CEO Colossal Biosciences, Ben Lamm, menyatakan bahwa pencapaian ini merupakan terobosan besar dalam konservasi. Kemampuan untuk menghidupkan kembali spesies yang telah punah membuka peluang baru untuk memulihkan ekosistem yang rusak dan melestarikan keanekaragaman hayati.

Detail Proyek dan Karakteristik Direwolf

Direwolf (Aenocyon dirus) secara fisik lebih besar dari serigala abu-abu, dengan kepala yang lebih lebar, bulu yang lebih tebal, dan rahang yang lebih kuat. Meskipun anak serigala yang lahir memiliki kemiripan dengan direwolf, sebagian besar genom mereka identik dengan serigala abu-abu, menunjukkan bahwa mereka adalah hibrida yang berhasil.

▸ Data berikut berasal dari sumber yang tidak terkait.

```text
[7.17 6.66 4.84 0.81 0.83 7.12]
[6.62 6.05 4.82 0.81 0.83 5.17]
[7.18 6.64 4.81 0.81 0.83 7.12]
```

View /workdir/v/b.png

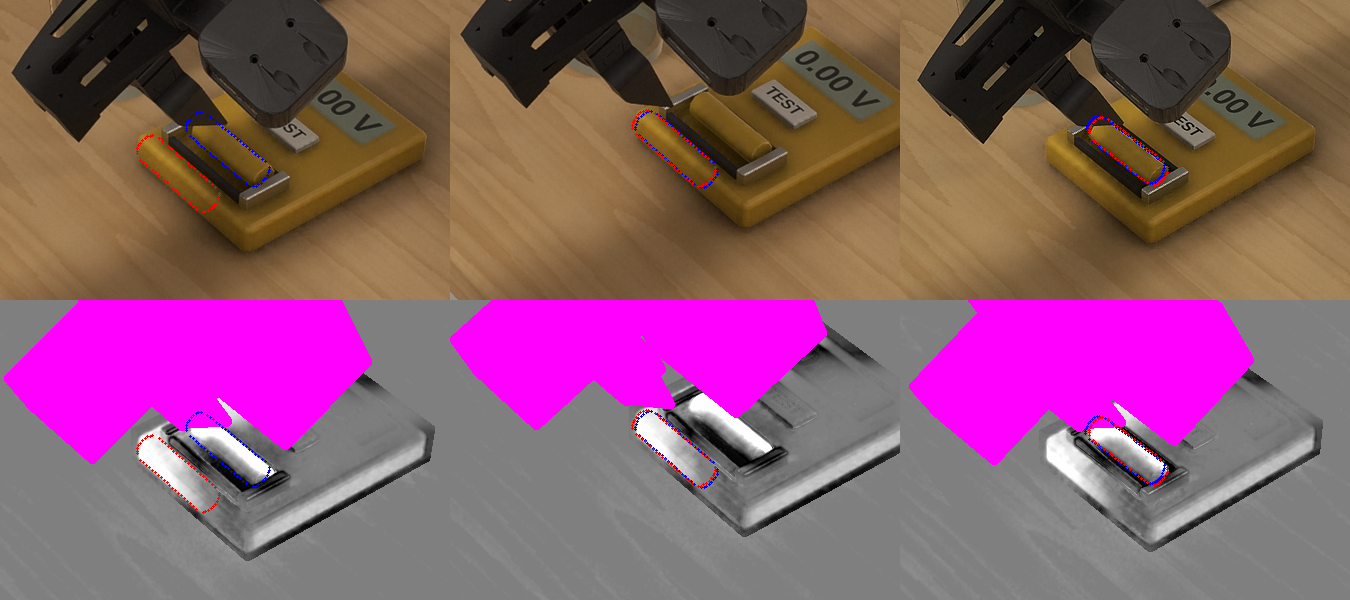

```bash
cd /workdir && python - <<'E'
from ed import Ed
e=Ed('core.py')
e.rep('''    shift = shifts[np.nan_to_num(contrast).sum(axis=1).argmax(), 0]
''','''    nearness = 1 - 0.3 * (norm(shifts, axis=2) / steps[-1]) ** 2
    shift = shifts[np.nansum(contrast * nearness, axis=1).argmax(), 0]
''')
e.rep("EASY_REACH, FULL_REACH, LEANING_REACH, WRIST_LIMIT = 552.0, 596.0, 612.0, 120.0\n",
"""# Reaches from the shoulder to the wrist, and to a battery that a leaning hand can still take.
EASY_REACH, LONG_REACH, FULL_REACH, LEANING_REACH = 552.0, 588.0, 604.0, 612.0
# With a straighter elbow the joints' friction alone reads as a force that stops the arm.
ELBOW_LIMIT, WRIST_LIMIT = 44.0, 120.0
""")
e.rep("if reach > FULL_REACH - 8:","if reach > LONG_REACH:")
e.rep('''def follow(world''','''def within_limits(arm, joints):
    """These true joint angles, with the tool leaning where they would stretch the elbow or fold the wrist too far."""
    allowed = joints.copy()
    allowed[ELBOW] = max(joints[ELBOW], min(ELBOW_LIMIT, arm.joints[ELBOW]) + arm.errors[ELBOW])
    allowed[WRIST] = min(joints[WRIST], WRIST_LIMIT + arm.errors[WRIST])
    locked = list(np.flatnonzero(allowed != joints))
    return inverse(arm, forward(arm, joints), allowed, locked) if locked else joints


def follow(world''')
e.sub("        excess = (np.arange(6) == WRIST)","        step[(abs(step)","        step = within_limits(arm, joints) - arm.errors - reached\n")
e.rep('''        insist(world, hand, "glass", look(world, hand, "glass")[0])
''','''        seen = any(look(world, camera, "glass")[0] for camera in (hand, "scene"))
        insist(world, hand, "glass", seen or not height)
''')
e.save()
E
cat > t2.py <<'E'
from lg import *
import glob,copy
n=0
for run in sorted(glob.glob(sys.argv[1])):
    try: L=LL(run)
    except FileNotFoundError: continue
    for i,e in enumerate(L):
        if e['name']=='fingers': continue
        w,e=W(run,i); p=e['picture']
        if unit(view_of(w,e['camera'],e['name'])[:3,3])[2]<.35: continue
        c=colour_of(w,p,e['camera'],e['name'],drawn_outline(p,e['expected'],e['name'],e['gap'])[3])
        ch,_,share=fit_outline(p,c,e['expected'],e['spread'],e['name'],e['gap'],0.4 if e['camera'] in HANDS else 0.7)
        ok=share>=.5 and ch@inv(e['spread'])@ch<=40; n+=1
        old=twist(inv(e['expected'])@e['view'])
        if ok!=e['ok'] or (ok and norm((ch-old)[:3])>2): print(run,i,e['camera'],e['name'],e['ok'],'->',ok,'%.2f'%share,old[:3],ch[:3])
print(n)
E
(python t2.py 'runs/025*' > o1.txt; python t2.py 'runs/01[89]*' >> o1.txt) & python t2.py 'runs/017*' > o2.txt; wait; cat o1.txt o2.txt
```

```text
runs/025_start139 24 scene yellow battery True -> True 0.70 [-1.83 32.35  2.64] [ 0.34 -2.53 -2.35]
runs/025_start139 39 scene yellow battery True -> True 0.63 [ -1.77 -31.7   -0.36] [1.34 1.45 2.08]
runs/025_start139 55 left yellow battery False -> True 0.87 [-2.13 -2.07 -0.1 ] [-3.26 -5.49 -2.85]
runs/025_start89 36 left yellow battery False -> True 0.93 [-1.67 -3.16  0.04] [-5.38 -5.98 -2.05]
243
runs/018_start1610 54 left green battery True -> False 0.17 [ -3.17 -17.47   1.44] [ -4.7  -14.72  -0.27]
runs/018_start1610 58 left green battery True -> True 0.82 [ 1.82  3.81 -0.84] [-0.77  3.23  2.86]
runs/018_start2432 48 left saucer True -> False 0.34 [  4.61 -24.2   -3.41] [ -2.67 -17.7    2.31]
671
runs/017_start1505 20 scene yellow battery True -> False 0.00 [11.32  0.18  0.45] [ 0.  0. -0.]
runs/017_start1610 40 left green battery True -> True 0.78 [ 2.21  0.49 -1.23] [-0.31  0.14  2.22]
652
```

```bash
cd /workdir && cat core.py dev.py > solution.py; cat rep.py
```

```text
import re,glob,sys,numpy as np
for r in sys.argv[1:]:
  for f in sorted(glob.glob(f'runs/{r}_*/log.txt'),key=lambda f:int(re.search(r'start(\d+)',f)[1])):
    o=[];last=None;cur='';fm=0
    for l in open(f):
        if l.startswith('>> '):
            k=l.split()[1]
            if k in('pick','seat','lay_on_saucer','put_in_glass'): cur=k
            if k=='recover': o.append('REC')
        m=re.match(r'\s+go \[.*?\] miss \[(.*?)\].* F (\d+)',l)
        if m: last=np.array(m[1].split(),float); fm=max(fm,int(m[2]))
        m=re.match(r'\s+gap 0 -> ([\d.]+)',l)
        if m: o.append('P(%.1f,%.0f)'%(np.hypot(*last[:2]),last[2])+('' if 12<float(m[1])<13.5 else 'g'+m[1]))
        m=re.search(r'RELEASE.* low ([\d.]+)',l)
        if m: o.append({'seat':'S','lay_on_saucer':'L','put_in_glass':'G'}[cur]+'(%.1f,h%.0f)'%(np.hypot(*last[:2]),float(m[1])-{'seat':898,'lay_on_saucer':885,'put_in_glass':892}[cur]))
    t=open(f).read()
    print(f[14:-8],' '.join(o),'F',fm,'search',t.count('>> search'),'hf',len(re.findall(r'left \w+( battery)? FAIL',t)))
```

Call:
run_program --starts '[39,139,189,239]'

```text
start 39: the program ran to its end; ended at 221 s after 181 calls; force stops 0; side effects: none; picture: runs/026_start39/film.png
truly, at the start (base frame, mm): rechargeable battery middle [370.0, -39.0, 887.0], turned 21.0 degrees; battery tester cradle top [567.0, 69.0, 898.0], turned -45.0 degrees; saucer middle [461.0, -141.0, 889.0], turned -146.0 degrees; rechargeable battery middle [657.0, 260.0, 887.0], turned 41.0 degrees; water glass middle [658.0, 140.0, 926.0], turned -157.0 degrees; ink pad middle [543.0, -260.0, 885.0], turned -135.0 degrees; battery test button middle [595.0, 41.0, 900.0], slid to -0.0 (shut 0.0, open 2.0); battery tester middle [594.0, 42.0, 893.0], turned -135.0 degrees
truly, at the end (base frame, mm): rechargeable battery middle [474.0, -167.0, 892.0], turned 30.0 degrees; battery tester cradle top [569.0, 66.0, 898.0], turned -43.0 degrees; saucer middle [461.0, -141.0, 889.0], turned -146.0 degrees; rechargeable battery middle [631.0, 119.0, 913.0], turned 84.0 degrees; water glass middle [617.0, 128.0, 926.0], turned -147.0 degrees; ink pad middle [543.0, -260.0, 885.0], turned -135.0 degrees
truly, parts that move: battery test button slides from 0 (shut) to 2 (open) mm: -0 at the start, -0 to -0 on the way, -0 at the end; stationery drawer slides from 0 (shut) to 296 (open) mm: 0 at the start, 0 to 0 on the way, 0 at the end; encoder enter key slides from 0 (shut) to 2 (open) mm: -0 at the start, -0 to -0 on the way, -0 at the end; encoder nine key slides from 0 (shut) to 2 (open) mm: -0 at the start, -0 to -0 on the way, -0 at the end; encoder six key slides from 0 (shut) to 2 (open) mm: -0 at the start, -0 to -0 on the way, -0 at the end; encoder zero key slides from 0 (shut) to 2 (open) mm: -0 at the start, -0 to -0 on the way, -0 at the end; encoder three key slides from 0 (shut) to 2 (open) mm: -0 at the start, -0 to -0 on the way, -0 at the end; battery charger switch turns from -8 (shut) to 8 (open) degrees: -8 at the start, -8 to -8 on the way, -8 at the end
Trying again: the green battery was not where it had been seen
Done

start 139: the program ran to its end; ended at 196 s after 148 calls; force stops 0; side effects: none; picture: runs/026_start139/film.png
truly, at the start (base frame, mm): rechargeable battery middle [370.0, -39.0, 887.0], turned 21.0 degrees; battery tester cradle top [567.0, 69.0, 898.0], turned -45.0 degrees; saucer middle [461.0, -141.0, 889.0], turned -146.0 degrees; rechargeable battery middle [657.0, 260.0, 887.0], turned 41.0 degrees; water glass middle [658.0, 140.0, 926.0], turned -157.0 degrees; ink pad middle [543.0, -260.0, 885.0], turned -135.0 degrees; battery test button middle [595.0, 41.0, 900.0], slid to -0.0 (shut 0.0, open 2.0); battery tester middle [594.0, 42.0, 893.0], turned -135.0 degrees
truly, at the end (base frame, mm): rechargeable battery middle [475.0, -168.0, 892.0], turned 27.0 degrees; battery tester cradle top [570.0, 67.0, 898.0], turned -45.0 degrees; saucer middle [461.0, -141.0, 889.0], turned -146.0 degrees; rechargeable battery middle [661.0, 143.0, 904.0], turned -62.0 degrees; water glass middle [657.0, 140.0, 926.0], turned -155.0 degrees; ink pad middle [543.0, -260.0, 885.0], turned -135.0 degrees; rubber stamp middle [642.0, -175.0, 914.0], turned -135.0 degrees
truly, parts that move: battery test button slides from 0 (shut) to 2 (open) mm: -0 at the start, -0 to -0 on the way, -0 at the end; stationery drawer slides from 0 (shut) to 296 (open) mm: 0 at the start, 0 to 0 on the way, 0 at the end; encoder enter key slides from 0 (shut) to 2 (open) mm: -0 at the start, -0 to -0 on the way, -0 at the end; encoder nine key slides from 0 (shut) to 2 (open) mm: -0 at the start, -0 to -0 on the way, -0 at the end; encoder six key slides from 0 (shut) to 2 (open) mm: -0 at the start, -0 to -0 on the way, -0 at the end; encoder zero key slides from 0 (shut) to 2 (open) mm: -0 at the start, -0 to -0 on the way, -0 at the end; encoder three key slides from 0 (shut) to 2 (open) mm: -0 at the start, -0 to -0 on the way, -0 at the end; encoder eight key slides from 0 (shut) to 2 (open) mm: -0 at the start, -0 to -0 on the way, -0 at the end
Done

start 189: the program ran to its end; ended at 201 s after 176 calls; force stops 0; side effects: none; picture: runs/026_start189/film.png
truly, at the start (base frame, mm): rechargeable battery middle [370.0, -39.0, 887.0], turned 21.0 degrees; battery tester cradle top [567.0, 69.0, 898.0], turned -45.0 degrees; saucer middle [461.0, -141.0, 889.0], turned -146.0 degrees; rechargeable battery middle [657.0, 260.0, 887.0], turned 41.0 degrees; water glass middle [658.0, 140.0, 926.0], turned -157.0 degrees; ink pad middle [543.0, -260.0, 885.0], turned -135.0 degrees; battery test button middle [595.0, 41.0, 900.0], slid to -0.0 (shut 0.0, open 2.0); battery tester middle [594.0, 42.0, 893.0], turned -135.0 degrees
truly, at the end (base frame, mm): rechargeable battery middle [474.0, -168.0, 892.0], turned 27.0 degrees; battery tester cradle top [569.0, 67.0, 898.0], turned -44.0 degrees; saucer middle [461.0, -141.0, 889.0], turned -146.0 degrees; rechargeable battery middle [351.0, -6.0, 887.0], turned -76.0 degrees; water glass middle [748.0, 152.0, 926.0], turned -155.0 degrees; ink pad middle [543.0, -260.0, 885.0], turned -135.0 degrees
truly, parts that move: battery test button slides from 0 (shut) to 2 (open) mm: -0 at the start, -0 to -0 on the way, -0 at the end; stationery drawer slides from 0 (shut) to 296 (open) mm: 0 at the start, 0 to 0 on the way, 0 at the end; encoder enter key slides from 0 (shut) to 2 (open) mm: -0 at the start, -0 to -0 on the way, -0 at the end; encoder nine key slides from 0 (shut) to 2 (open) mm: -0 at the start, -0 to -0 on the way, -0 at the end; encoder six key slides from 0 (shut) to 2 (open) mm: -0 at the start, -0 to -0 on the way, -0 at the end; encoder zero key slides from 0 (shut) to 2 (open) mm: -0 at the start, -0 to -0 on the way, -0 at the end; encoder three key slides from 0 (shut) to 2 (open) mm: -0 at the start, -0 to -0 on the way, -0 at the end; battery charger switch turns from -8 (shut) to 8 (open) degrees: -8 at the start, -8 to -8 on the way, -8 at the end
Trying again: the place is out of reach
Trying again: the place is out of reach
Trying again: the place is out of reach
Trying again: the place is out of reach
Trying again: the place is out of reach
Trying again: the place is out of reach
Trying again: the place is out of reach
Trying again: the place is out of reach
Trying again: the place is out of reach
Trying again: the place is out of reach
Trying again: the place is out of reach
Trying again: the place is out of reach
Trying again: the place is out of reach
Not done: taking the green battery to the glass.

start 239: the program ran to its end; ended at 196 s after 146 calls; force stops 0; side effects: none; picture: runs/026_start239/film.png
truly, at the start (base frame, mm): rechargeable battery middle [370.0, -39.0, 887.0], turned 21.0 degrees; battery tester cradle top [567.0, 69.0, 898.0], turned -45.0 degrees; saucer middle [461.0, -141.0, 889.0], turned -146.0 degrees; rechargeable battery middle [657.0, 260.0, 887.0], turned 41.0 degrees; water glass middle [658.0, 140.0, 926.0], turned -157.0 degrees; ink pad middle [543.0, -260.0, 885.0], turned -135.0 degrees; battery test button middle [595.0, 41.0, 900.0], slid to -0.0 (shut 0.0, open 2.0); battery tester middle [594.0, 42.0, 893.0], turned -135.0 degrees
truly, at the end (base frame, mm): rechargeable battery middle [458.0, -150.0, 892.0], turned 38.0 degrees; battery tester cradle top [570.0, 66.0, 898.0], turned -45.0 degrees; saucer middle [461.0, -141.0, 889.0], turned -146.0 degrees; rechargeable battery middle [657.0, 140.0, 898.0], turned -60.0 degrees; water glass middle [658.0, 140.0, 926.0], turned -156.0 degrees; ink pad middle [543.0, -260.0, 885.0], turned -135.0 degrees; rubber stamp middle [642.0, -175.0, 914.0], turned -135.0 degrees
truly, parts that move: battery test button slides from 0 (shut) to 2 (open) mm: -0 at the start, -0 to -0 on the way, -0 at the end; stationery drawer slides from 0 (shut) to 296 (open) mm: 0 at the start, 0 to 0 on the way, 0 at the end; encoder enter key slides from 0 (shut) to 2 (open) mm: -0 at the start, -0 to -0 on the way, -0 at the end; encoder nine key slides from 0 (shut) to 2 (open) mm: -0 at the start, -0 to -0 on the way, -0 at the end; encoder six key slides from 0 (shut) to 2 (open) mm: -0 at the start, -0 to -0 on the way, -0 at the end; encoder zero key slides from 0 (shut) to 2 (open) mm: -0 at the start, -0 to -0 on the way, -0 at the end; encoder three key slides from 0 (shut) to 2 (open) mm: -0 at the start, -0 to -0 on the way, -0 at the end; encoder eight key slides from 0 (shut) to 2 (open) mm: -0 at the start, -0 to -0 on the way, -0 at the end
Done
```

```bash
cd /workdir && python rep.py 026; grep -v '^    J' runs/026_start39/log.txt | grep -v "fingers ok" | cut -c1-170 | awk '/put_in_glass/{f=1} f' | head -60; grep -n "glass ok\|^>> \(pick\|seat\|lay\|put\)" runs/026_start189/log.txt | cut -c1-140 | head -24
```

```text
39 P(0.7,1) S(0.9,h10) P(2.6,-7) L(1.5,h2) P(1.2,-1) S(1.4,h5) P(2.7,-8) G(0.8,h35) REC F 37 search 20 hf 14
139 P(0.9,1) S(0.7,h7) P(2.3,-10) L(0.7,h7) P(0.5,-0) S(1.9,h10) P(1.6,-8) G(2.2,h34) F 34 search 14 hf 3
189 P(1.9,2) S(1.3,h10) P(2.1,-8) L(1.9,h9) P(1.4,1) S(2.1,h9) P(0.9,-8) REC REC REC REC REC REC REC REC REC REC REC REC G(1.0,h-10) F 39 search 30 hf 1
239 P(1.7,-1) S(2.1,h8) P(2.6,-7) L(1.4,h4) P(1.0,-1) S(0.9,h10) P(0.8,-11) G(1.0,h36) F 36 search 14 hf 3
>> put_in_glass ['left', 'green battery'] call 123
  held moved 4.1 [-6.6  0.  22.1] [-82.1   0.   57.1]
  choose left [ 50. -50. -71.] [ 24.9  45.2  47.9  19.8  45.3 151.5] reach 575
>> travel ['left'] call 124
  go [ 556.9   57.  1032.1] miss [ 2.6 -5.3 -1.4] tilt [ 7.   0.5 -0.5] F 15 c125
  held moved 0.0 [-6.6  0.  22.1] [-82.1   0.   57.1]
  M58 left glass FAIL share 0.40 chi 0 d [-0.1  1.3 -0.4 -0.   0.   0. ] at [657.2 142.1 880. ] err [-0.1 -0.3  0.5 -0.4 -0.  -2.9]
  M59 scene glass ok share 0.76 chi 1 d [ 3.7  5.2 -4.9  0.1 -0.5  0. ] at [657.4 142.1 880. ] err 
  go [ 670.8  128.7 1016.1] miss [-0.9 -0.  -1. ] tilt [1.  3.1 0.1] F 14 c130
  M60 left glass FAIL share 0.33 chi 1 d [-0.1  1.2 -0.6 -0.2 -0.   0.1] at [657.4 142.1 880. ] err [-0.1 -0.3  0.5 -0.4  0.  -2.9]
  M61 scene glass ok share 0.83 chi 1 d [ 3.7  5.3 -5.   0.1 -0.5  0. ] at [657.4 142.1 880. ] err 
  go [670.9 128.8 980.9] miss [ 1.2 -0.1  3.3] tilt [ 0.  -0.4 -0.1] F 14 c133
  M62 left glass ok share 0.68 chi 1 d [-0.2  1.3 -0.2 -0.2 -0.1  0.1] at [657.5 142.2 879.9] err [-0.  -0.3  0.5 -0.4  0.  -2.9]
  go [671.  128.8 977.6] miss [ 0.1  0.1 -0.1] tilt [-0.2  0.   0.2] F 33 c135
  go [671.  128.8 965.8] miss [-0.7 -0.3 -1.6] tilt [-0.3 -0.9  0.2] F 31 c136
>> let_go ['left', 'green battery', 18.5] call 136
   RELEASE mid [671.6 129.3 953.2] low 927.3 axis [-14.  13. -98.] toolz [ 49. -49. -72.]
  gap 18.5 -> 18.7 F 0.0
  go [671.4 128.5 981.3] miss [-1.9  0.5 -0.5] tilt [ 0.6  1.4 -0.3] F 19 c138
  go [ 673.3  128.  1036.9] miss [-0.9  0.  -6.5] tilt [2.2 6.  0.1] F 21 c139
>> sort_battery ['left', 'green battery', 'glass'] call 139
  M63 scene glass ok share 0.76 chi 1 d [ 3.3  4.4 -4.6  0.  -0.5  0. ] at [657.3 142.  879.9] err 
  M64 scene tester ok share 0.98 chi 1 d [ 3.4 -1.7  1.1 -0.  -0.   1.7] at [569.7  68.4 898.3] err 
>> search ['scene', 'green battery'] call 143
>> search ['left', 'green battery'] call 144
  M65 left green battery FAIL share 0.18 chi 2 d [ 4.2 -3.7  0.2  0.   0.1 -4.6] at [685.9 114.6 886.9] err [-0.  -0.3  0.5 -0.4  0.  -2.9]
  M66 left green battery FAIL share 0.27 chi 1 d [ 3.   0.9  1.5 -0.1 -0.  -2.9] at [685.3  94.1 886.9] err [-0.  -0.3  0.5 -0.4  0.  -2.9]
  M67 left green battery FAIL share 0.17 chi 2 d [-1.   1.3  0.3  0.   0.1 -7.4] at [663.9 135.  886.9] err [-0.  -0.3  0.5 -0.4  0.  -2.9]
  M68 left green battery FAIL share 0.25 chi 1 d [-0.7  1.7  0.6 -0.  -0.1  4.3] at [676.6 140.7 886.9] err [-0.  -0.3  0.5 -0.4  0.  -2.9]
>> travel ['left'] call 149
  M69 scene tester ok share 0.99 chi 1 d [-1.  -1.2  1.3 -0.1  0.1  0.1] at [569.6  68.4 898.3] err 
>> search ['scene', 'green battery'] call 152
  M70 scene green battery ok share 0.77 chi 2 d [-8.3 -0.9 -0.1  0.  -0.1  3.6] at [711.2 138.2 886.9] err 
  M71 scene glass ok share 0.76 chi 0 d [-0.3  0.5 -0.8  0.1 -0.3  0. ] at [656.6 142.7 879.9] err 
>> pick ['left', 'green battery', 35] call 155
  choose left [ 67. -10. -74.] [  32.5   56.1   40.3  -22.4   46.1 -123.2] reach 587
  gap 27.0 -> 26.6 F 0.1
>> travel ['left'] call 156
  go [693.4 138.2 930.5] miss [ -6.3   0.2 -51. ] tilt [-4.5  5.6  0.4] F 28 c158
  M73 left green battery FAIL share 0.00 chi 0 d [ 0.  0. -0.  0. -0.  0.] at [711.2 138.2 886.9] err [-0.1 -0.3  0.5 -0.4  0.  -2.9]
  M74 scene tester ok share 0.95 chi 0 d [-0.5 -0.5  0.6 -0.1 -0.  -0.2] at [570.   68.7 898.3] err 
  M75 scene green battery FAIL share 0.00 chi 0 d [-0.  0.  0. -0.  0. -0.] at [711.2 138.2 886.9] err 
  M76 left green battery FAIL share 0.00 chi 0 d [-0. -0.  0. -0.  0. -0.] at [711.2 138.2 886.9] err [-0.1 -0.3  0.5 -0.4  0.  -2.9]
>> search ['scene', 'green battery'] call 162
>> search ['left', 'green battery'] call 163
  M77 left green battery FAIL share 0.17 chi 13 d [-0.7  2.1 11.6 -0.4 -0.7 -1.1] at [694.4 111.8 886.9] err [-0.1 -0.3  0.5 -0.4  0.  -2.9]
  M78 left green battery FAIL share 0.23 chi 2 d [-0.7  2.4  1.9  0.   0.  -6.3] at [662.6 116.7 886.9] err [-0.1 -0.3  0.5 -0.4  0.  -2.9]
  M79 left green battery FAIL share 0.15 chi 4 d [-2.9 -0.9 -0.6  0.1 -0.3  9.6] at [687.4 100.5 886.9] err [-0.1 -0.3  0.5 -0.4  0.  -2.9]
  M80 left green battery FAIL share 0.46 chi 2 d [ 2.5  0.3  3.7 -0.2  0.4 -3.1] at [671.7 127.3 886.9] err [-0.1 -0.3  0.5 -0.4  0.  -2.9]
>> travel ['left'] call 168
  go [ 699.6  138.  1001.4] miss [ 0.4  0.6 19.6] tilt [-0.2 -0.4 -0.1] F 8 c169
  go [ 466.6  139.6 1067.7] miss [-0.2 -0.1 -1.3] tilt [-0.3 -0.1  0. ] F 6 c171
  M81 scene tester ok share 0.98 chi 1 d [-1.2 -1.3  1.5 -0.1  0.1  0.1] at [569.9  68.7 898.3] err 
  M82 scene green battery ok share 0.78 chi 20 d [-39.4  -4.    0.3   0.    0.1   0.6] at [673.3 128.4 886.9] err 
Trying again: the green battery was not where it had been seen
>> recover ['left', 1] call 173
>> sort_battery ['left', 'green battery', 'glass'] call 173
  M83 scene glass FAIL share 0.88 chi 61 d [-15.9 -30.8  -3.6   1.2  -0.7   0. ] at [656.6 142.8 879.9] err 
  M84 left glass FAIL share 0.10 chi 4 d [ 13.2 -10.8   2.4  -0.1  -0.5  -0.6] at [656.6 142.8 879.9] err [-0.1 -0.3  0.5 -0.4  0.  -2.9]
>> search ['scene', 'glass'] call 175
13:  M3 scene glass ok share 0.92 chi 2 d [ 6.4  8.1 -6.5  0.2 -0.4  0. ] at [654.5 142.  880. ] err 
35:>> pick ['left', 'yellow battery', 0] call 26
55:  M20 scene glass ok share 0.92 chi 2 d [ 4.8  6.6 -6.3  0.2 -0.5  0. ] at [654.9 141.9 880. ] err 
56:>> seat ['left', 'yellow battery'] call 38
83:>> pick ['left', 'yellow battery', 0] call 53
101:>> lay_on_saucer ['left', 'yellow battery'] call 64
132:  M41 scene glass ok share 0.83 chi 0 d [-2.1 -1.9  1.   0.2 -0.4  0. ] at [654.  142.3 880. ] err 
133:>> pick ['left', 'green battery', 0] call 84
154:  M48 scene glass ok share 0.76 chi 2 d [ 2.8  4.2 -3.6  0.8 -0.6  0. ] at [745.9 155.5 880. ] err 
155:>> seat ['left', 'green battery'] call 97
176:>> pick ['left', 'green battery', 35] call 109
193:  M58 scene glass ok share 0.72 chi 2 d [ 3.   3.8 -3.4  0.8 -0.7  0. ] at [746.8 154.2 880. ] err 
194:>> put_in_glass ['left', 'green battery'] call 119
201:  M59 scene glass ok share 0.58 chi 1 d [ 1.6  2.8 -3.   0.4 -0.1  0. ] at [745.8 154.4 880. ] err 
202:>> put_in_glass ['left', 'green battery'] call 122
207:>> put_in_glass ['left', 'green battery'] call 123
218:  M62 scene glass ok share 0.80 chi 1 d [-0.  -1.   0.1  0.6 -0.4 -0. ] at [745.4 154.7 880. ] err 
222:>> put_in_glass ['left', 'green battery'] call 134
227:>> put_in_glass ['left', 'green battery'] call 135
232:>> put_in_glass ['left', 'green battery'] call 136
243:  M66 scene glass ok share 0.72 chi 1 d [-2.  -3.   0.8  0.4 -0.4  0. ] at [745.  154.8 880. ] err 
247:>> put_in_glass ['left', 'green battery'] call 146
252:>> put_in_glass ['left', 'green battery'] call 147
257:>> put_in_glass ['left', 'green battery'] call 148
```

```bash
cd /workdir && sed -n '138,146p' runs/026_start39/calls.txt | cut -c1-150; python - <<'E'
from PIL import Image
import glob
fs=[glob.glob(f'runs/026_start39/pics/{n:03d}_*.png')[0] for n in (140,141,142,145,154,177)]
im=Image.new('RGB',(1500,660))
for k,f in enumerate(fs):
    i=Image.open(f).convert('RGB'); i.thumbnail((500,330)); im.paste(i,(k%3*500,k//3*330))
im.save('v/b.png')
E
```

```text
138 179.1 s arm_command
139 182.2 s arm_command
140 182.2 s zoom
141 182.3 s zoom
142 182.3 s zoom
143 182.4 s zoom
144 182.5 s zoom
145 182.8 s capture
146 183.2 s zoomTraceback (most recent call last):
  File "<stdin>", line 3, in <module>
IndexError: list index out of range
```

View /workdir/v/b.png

Berikut adalah poin-poin penting mengenai proyek ini:

  • Tujuan: Menghidupkan kembali direwolf menggunakan bioteknologi.
  • Metode: Penyuntingan genom dan kloning dengan memanfaatkan DNA kuno.
  • Induk Pengganti: Serigala abu-abu (Canis lupus).
  • Hasil: Tiga anak serigala hibrida yang mirip dengan direwolf.
  • Lokasi: Lahan rahasia seluas 2.000 hektare di bawah pengawasan Departemen Pertanian AS.
  • Tantangan: Komitmen dan keberlanjutan pendanaan riset.

Keberhasilan proyek ini membuka jalan bagi riset lanjutan dalam de-extinction dan konservasi spesies terancam punah, serta menyoroti pentingnya investasi dalam bioteknologi dan genomik untuk masa depan keanekaragaman hayati.